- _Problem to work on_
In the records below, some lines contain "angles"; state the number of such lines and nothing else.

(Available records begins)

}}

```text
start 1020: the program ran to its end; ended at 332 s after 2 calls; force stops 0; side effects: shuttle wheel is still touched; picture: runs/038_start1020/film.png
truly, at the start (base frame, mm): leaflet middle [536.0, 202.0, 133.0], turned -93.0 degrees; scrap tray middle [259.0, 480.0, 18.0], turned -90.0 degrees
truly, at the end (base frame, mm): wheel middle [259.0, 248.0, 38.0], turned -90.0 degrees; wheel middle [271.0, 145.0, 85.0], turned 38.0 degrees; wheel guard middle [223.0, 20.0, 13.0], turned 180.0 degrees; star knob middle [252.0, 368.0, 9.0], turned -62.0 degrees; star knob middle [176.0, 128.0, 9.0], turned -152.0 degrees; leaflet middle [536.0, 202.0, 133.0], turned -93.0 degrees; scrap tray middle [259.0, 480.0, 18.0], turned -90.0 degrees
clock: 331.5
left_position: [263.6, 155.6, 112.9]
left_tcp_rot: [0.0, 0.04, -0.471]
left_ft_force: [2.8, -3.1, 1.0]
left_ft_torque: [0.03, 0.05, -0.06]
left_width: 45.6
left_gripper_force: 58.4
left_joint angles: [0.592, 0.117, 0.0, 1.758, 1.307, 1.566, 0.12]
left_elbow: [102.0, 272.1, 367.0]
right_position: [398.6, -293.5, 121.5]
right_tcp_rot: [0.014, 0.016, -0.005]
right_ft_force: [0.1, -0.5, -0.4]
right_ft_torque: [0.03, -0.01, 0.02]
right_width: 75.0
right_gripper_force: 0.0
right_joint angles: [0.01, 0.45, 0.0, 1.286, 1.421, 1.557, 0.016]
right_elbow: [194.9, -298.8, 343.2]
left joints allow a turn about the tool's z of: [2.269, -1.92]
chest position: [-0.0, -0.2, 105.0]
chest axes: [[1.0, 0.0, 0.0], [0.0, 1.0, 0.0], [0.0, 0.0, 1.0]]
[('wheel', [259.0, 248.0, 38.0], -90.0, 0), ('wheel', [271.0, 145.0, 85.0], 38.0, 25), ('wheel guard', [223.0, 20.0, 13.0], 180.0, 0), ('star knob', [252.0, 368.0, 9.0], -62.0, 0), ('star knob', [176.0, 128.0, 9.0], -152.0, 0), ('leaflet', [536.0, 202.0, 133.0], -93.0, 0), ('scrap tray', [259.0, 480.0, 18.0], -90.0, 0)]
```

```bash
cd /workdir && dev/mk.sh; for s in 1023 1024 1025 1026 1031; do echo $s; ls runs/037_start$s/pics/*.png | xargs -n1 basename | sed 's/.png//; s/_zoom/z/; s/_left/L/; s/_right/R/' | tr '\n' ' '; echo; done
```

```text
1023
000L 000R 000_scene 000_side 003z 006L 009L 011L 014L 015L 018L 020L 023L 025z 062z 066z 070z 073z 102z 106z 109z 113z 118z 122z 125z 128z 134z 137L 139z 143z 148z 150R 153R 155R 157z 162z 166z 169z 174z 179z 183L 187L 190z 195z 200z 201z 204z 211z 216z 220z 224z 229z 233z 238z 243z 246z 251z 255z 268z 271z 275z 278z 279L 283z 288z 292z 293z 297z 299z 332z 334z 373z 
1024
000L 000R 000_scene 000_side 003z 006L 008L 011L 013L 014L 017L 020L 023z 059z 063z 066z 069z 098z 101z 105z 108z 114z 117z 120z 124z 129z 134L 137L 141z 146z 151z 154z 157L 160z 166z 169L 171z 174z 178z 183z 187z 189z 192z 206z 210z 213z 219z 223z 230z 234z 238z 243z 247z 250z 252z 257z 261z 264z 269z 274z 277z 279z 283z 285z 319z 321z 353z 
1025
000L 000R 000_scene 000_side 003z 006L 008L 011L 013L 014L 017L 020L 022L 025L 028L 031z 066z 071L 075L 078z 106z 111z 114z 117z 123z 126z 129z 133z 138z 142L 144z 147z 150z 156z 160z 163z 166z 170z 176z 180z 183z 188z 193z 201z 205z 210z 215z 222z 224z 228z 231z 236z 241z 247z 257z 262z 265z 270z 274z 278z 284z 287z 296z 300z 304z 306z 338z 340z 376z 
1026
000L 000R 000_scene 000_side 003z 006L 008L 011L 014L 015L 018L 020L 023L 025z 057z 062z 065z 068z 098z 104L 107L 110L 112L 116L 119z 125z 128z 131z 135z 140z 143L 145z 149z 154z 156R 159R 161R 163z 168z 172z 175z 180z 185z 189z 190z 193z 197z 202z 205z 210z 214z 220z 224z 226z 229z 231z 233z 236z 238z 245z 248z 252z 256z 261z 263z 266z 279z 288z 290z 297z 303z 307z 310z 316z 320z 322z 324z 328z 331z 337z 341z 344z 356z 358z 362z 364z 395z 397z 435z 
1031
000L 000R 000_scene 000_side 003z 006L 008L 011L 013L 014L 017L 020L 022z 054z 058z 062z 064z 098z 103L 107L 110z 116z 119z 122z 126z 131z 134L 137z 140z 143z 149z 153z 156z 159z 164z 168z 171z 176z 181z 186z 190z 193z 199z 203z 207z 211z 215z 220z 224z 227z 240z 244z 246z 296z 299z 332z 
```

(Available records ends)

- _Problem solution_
2